This article appears in the June 2021 issue of Investment Executive. Subscribe to the print edition, read the digital edition or read the articles online.
Insurance-tracking shares are a powerful yet relatively unknown tax and estate planning tool for a business owner who is considering holding a whole life insurance policy in their corporation. These shares work in tandem with a life insurance policy to ensure a business is transferred to the next generation in a tax-efficient manner, to achieve estate equalization among heirs and to meet other estate planning goals.
When a business owner dies, if a tax-free rollover to a surviving spouse isn’t available, there is a deemed disposition of private corporation shares at fair market value (FMV), representing a potentially large tax liability to the estate. Business owners often acquire a life insurance policy for their corporation to cover this tax bill for their estate.
An insurance policy with a cash component, such as a whole life policy, may allow for tax-sheltered investment growth, which has become a bigger priority for business owners affected by tax changes in recent years, said Steve Meldrum, insurance specialist and founder of Swell Private Wealth in Medicine Hat, Alta.: “People are running out of ways to shelter their money [from taxes], so they’re putting [it] inside insurance policies.”
However, the cash value of a whole life policy is added to the FMV of private corporation shares, which increases the estate’s tax liability, a fact ”a lot of [financial] advisors are not really aware of,” Meldrum said.
To address this, the corporation may issue preferred shares that track the cash value of the insurance policy but don’t otherwise entitle the shareholder — typically, a child of the business owner — to dividends, proceeds on the sale of the business or voting rights. As the cash value of the policy increases, so does the value of the tracking shares. (Depending on the estate planning required, the shares could track both the cash value and death benefit of a policy, or even just the death benefit.)
“As the cash value [of an insurance policy] becomes greater, insurance-tracking shares become more useful,” said Jonah Mayles, partner, tax and estate planning, with Sterling Park Financial Group in Toronto.
If the tracking shares are issued before the policy is acquired, they can be given a nominal value of $1.
At the business owner’s death, the policy’s cash value is attributed to the insurance-tracking shares, not the business owner’s shares. “If you can split off [the cash value], there could be significant tax savings,” Meldrum said. The corporation redeems the insurance-tracking shares and the life policy proceeds flow from the corporation’s capital dividend account (CDA) to the shareholding child on a tax-free basis.
Insurance-tracking shares should be drafted carefully. A shareholder’s agreement can ensure that the strategy “actually gets enforced” and works as intended, Meldrum said.
While an insurance-tracking share strategy can be used when an estate freeze has already been implemented, the freeze may mitigate the need for such a strategy, “as the growth in the value of the business has already been deferred,” Mayles said.

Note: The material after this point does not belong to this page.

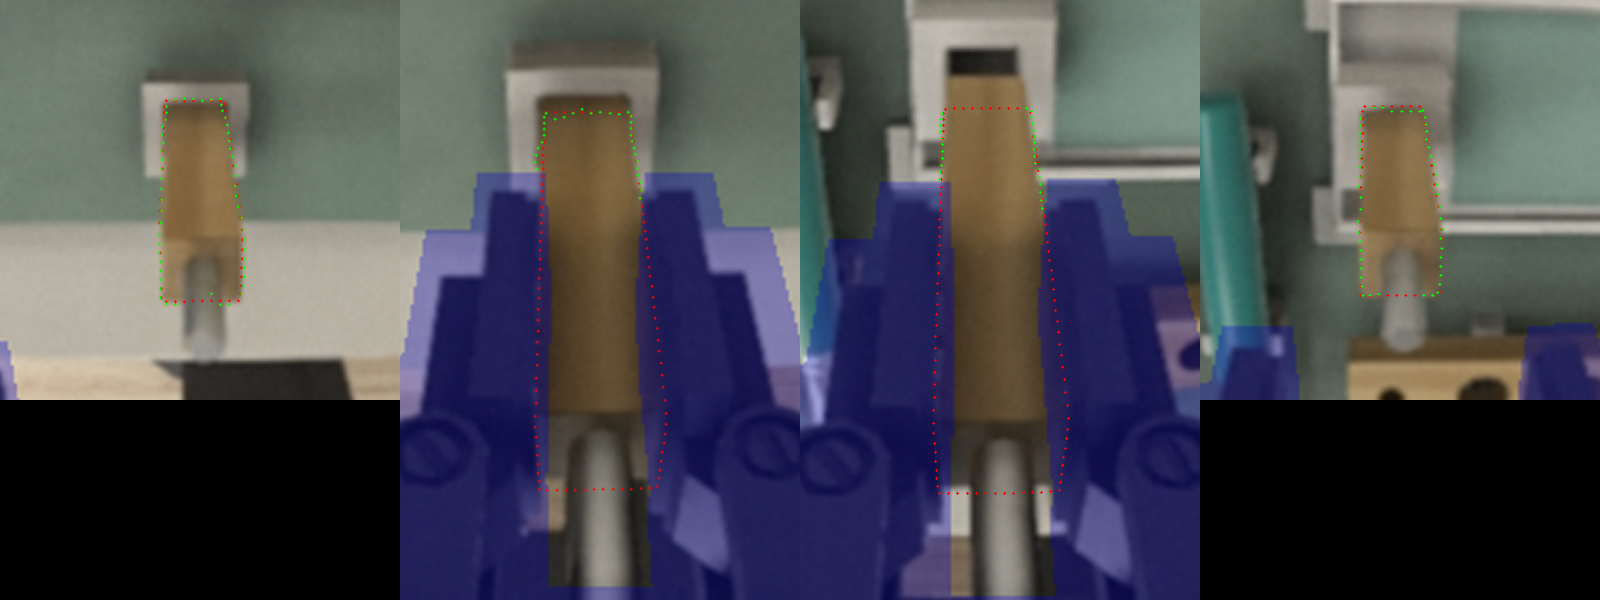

One key pitfall of this strategy occurs when a child who has been issued tracking shares predeceases the business owner. In these cases, the FMV of the tracking shares will be added to the value of the deceased’s estate, triggering a taxable event without a corresponding distribution of assets to offset the tax liability.
One way to mitigate the risk arising from that kind of premature death is to create a family trust and issue the shares to the trust instead, said Jean Turcotte, director of the tax, insurance and wealth management group with Sun Life Financial Inc. in Montreal. The trust would then have a number of beneficiaries to whom the shares can be distributed.
Insurance-tracking shares also can be used to equalize an estate for heirs, particularly when some children are active in the business while others are not. The corporation could issue insurance-tracking shares to either the active or inactive children. In the former case, when the business owner dies, the active children use the share proceeds to buy the inactive siblings’ common shares. If the shares go to inactive children, those children would simply receive the proceeds when the business owner dies.
Finally, insurance-tracking shares can be used to distribute estate assets in a tax-efficient manner when a beneficiary isn’t a resident of Canada. Distributions from the CDA to a U.S. beneficiary, for example, would be subject both to Canadian withholding taxes and U.S. taxes, so “you may want to have the death benefit track to the Canadian-resident beneficiary and have the U.S. beneficiary receive other shares or assets from the estate,” Meldrum said.
Meldrum noted that insurance-tracking shares are not “baked into the tax act,” which he suggests is one of the reasons they may not be commonly used.
However, the Canada Revenue Agency (CRA) has given its blessing to insurance-tracking shares, most notably in a pair of 2005 technical interpretations. At a May 2021 Canadian Life and Health Insurance Association tax officers conference, CRA officials confirmed that the agency’s position hadn’t changed.